Griffith, the executive director of Sun Valley Economic Development, predicts that the World Cup Finals will bring between 3,000 and 5,000 people to Sun Valley. That’s far below the 30,000 and 40,000 people that can crowd into European venues, thanks to Europe’s trains. But it doubles the population of Ketchum and Sun Valley.

A thousand of those will be race participants, along with their wax technicians, coaches and medical personnel. A thousand will be locals and there will be at least another thousand visitors, Griffith said.

It’s Spring Break for Wood River Valley schools so a lot of students and their families will be in Disneyland and Baja. And the Treefort Music Fest--Boise’s biggest festival-- is going on the latter part of the week so that may cut down on some of the Boiseans who would otherwise come. But in their place will be fans from as far away as Europe, among them ski racer Atle Lie McGrath’s grandmother from Norway.

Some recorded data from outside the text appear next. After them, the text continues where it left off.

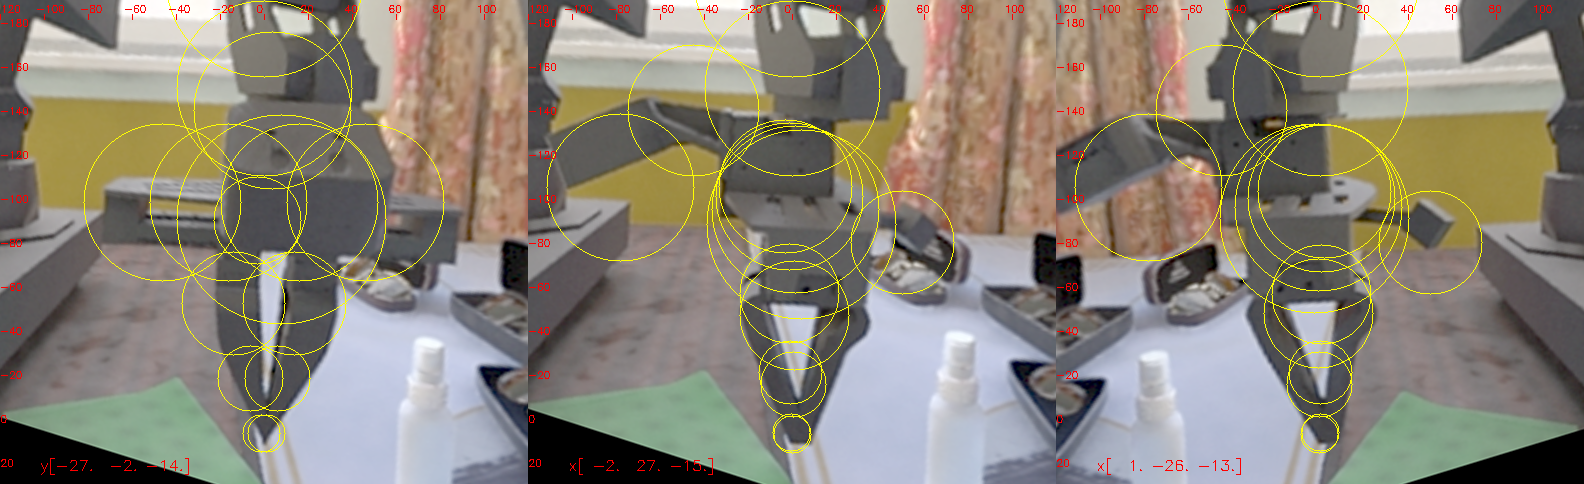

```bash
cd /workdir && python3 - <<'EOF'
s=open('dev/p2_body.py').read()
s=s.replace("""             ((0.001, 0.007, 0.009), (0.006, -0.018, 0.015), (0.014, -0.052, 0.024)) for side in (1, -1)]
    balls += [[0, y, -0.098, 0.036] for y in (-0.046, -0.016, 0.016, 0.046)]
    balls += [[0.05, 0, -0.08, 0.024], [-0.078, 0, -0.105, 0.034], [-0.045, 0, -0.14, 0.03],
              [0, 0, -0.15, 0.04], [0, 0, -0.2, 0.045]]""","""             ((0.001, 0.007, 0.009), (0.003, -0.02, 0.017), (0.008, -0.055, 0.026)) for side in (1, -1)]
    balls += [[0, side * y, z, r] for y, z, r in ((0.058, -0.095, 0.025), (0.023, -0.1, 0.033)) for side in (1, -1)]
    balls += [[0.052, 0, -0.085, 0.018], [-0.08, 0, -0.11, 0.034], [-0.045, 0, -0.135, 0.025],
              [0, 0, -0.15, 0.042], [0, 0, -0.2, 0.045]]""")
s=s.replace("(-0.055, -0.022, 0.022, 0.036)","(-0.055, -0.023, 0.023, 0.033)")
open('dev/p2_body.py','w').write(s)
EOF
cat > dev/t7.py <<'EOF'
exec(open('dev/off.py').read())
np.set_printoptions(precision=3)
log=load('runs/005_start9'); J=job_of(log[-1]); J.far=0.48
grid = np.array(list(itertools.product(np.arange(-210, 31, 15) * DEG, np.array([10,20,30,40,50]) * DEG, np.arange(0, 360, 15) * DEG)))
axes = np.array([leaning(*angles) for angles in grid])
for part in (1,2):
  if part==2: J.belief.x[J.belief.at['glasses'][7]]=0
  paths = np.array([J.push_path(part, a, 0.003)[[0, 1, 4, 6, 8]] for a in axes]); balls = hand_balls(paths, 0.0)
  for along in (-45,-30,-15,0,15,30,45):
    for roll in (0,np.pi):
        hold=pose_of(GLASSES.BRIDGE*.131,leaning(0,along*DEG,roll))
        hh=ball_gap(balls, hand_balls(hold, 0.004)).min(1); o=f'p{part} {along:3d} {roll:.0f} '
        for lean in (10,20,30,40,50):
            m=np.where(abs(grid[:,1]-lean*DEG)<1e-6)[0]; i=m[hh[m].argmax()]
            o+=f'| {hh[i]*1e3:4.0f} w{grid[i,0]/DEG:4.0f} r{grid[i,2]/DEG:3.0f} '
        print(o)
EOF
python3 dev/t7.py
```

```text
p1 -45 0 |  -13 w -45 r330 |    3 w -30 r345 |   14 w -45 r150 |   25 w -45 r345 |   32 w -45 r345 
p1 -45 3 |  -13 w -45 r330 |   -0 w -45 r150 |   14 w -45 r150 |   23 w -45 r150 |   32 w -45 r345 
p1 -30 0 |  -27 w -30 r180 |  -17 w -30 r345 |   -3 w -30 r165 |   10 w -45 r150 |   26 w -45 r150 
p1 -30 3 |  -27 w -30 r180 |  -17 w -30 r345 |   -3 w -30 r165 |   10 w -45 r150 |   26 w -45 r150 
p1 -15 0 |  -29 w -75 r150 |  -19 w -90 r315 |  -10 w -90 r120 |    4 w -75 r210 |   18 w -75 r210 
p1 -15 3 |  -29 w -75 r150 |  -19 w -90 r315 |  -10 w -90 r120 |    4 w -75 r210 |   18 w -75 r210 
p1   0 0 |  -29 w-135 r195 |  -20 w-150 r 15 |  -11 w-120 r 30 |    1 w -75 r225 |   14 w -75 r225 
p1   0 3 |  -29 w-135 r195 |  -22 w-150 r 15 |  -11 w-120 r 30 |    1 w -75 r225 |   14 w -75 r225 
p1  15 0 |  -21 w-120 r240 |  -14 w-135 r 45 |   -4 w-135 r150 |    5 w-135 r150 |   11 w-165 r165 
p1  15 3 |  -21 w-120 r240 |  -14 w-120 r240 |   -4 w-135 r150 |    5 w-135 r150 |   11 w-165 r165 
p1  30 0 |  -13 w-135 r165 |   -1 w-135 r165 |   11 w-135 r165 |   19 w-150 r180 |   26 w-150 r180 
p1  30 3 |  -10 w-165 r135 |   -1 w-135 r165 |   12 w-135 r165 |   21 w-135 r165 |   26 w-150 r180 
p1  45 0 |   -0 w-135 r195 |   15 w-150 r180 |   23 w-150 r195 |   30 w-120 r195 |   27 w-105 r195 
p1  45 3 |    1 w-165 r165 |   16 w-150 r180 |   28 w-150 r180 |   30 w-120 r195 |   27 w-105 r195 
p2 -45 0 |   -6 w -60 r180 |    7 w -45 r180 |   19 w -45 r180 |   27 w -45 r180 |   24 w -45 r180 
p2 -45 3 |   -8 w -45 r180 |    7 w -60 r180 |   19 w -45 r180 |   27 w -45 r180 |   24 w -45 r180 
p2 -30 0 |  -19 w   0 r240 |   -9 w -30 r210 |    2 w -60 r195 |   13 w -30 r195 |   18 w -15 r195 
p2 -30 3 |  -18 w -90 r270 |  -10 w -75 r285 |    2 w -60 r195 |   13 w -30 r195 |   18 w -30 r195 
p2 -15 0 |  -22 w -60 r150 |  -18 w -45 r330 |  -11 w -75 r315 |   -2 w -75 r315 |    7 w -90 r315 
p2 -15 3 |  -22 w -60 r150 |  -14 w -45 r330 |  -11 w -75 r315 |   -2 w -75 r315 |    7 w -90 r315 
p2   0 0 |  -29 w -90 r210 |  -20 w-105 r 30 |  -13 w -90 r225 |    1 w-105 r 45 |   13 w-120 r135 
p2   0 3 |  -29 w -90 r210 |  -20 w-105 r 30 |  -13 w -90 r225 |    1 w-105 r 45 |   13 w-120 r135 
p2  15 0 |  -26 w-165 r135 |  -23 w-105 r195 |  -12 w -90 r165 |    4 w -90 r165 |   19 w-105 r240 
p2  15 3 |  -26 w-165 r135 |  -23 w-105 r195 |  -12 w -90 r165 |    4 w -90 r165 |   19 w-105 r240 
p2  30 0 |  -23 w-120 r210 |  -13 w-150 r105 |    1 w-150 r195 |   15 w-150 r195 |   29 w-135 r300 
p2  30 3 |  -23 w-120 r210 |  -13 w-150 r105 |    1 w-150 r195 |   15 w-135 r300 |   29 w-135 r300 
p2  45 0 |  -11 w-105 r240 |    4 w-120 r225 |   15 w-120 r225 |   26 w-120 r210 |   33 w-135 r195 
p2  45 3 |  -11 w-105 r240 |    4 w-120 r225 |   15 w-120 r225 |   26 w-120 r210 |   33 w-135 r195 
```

Back home the eyes of ski-crazy Europe will be focused on Sun Valley, as the races are taking place during prime time in Europe.

“They’ve been talking about Sun Valley on the World Cup coverage on TV, and the athletes are so excited to be here,” said Sun Valley Council President Michelle Griffith. “Given that these racers are the best of the best, the races are anyone’s to win. And this could open the door to our hosting future World Championship races.”

The City of Sun Valley charged the company that makes football’s Heisman trophies with making two 25-pound Harriman Cup trophies to give to male and female who win the downhill races this coming week.

The Harriman Cup, first handed out by Sun Valley Resort founder Averell Harriman, was one of the four big international ski races at the time it was started, including the famed Hahnenkamm race in Kitzbuhel, Austria.

The Harriman Cup was first run in 1936. And the Hahnenkamm had only been raced five years at that point, said Harry Griffith.

Each skier who comes will probably bring more than a hundred pair of skis with them, trucking them to Sun Valley from wherever they land, whether it be Salt Lake City or Boise. The ski techs charged with making them fast will be set up in a giant heated tent at Sun Valley’s Horseman Center.

March occupancy is up 12 percent driven largely by the Finals, with the occupancy rate for March 19-27 averaging about 70 percent, according to Visit Sun Valley.

While there were reportedly some hotel rooms available this past week, Griffith has been able to arrange for 130 residential homes, providing 300 pillows for racers, officials medical personnel and forerunners who could not get into major hotels.

“I’m excited about the passion of the community for making this happen,” he said. “The way they’ve opened homes, donated time…There’s been an incredible commitment.”